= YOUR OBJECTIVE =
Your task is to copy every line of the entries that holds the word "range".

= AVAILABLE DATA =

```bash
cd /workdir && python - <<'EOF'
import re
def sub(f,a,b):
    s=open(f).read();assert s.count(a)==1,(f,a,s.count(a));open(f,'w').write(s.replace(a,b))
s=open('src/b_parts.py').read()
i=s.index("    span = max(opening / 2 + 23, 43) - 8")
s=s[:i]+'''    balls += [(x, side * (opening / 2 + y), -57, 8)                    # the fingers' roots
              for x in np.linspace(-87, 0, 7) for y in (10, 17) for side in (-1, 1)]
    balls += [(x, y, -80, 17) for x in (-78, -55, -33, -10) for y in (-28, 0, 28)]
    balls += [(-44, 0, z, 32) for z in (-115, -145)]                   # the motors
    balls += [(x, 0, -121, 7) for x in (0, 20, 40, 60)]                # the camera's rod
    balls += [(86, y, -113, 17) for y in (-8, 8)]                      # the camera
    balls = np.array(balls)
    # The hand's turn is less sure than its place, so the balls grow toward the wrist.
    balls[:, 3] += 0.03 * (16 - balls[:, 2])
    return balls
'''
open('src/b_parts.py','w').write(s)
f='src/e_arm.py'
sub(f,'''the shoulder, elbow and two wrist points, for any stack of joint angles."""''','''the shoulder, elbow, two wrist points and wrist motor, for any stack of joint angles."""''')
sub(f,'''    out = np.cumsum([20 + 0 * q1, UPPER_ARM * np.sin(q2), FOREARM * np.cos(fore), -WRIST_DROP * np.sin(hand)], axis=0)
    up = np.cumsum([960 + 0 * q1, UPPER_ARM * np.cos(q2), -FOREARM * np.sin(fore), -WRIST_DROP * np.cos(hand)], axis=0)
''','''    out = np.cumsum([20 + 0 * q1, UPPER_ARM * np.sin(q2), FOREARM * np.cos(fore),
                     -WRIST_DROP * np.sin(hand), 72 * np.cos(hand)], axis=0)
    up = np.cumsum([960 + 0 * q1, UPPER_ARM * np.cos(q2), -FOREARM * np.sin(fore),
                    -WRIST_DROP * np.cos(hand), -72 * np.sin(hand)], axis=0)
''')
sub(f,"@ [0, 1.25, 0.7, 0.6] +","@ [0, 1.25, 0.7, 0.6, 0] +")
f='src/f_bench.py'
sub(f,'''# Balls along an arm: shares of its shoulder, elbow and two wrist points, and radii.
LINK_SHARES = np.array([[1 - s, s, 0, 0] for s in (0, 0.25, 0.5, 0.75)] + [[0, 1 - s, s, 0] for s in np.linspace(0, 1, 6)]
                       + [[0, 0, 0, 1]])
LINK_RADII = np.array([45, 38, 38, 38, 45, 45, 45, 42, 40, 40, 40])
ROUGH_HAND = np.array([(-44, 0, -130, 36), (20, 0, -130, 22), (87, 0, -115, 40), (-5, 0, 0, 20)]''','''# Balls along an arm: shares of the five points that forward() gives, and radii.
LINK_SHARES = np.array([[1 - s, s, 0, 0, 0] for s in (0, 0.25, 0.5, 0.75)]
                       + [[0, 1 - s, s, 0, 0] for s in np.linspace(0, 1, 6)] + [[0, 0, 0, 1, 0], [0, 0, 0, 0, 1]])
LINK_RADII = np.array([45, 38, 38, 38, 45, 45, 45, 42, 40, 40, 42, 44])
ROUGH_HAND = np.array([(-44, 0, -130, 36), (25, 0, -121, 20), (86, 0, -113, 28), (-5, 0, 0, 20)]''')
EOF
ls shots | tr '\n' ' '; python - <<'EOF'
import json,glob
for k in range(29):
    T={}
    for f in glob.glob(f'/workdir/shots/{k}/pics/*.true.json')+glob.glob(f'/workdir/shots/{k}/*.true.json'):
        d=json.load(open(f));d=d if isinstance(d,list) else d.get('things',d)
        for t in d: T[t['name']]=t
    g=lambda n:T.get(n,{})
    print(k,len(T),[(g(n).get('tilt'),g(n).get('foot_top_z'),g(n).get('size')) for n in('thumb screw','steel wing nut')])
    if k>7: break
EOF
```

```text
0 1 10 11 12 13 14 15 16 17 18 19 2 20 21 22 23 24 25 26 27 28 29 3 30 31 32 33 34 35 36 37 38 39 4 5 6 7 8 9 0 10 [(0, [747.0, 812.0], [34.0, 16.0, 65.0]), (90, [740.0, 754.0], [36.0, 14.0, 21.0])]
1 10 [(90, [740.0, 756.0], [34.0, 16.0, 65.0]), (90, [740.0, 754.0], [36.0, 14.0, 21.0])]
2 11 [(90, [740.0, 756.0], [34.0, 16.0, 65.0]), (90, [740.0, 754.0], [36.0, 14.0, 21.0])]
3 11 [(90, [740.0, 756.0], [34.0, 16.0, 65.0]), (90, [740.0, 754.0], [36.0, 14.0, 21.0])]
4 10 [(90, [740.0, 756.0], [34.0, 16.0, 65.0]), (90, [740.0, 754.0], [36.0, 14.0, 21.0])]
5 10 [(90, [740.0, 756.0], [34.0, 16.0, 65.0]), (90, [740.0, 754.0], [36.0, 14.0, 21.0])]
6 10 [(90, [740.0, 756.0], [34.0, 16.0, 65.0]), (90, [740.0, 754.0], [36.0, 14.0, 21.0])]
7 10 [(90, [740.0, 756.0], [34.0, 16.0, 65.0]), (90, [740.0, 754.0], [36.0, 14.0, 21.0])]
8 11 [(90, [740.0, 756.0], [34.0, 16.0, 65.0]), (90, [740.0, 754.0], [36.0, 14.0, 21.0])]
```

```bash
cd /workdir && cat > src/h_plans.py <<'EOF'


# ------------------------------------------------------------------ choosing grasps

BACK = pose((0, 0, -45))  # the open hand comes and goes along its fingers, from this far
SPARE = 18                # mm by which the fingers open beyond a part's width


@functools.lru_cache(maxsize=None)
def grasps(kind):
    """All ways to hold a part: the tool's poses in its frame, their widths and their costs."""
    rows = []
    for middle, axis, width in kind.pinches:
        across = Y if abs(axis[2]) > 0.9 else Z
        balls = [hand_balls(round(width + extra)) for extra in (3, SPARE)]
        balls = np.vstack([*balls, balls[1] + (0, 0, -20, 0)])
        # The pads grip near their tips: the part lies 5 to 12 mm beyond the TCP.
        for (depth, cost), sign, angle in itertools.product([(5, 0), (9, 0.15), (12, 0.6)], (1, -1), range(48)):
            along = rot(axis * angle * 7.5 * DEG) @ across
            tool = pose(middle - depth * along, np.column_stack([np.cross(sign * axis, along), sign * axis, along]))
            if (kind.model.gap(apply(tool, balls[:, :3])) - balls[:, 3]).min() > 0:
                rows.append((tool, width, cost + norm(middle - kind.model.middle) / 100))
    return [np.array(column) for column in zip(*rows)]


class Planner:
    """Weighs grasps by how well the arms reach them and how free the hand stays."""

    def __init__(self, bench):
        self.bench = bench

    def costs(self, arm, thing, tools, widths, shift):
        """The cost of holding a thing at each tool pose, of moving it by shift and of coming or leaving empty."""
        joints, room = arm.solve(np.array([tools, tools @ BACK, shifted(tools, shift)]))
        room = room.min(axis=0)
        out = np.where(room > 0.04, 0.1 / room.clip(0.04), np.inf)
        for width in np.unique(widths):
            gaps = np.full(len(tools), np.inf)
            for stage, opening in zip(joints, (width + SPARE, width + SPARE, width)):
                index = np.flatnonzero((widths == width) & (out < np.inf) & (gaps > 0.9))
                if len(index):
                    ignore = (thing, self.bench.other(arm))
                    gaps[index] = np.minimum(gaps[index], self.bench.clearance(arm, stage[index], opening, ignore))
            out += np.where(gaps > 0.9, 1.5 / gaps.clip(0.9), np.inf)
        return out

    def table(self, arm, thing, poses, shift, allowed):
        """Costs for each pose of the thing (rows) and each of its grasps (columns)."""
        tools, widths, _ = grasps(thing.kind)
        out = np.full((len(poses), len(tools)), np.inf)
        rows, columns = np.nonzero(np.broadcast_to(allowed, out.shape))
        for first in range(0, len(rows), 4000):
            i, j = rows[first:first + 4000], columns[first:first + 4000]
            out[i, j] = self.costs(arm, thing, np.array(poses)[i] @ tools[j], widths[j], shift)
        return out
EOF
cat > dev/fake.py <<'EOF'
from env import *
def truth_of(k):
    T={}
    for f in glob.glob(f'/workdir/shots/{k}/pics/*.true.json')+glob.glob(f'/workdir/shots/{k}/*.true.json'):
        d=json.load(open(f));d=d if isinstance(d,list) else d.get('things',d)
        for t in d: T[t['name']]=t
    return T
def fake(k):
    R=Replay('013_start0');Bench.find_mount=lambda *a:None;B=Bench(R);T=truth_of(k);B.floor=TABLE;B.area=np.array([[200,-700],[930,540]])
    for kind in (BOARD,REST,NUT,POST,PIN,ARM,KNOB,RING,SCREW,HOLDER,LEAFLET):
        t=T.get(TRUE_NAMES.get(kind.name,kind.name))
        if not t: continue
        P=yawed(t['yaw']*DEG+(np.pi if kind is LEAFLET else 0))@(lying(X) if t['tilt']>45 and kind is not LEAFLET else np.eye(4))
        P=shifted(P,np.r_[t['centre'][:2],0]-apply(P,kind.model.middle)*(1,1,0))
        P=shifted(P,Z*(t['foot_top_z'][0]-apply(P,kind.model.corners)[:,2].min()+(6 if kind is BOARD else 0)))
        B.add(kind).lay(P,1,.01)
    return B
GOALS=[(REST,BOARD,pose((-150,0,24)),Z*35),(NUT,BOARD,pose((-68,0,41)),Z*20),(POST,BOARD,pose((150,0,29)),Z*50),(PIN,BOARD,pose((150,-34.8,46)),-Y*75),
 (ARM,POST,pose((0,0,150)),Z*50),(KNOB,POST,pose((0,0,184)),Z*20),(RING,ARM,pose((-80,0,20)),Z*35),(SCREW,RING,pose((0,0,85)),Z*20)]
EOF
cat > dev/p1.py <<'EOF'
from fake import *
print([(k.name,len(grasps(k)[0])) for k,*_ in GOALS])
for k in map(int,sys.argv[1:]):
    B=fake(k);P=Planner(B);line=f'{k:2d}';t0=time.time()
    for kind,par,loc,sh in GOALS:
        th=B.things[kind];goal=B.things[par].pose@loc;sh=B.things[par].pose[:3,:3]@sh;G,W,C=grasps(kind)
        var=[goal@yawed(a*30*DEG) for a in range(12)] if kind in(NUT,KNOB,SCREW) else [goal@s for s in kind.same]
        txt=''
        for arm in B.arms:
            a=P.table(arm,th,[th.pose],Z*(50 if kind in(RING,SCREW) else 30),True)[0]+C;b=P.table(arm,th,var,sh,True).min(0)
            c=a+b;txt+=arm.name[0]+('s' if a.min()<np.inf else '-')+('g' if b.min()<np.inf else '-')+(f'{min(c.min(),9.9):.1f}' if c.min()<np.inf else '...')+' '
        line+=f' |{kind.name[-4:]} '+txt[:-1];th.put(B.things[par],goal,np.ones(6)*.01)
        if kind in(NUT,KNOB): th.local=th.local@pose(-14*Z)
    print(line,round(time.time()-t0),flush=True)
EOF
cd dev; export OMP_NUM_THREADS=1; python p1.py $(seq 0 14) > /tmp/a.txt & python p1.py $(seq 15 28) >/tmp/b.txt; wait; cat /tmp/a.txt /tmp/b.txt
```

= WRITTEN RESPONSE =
for k in range(29):
        for (depth, cost), sign, angle in itertools.product([(5, 0), (9, 0.15), (12, 0.6)], (1, -1), range(48)):
        for first in range(0, len(rows), 4000):
        var=[goal@yawed(a*30*DEG) for a in range(12)] if kind in(NUT,KNOB,SCREW) else [goal@s for s in kind.same]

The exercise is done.